Unregulated office-based cosmetic surgery a risk to patient safety
The Australian Society of Plastic Surgeons (ASPS) welcomes today’s announcement by the NSW Health Minister, Jillian Skinner, of new laws that will mean cosmetic procedures such as breast augmentation, abdominoplasties, and high volume liposuction can only be conducted in licensed premises subject to the same standards as private hospitals. The Australian Society of Plastic Surgeons (ASPS) is calling for nationally consistent regulation of office-based cosmetic surgery and enforceable guidelines around the use of anaesthetic in these settings, arguing that the current lack of oversight poses an unacceptable risk to patient safety.
In its submission to the Medical Board of Australia’s public consultation on cosmetic surgery guidelines, the Australian Society of Plastic Surgeons says there is a gap in quality and safety systems relating to office-based surgery, and the qualifications of people performing procedures, which needs to be addressed to bring them into line with standards currently required of hospitals and day procedure centres.
Driven by market opportunity, an increasing number of doctors are turning their hands to cosmetic surgery with more sophisticated operations being undertaken in doctors’ offices around Australia.
“Patient safety is our priority and we are particularly concerned that office-based surgical procedures that use high volume local anaesthesia or ‘conscious sedation’ fly under the radar in terms of accreditation and audit,” said the ASPS President, Associate Professor Hugh Bartholomeusz OAM RFD.
Currently there are no regulations around office-based surgeries and no requirement for credentialing of a medical practitioner who undertakes operations in these settings.
“Additionally we are conscious that consumers are ill-equipped to discern whether the doctor they choose for their cosmetic surgery is adequately trained to perform their procedure. The ASPS recently launched it’s “Think Over before You Make Over” campaign prompted by a similar campaign in the UK and a British Association of Plastic, Reconstructive and Aesthetic Surgeons survey that revealed of the two million British considering cosmetic surgery each year, a quarter don’t check the credentials of their surgeon. It is likely that an Australian survey would yield similar results,” said Associate Professor Bartholomeusz.
“In Australia ‘cosmetic surgery’ is a term used to describe one of the sub-specialties of Plastic Surgery. Specialist Plastic Surgeons, having completed medical school, undertake at least a further eight years of training, five of which constitute the formal Plastic Surgery training program which includes a large component of cosmetic surgery experience, to qualify as a Fellow of the Royal Australasian College of Surgeons (RACS).

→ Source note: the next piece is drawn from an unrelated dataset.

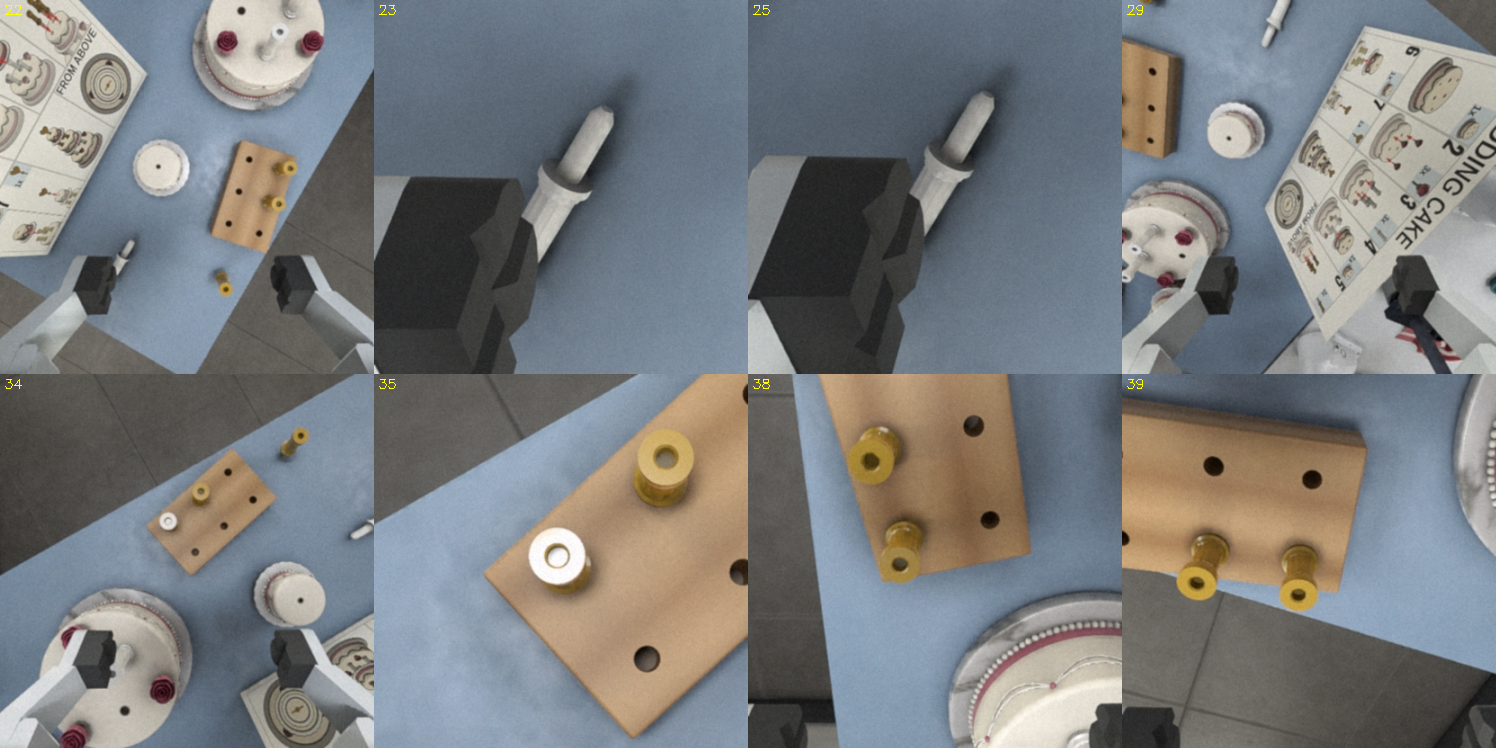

Our training program is recognised as world-class.”
However, uniquely in Australia, non-surgeons are undertaking cosmetic surgery without qualifying as a Fellow of RACS and undertaking the rigorous cycle of continuing education and review that entails.
“Consumers should be aware that there is no difference between cosmetic surgery and other surgery in regard to healing time, risk of complications and surgical and anaesthetic risk – it is a serious, technically demanding surgical discipline and Plastic Surgeons are uniquely qualified to undertake this work,” said Associate Professor Bartholomeusz.
We believe patients are also largely unaware of the inherent differences in safety and quality control associated with surgical procedures performed at hospitals and day procedure centres compared with doctor’s offices.
“It is critical that basic standards be required of all facilities where surgery of any description is undertaken and the simplest mechanism would be to adapt day procedure centres/day hospital legislation to include office-based surgery with nationally consistent requirements including independent accreditation of the facilities,” said Associate Professor Bartholomeusz.
“These would include independent accreditation of these premises, credentialing of clinical staff, infection control and minimum quality and audit requirements that for example, ensure that resuscitation equipment and immediate transfer to a hospital is available where surgery is performed using more than low volume local anaesthetic.”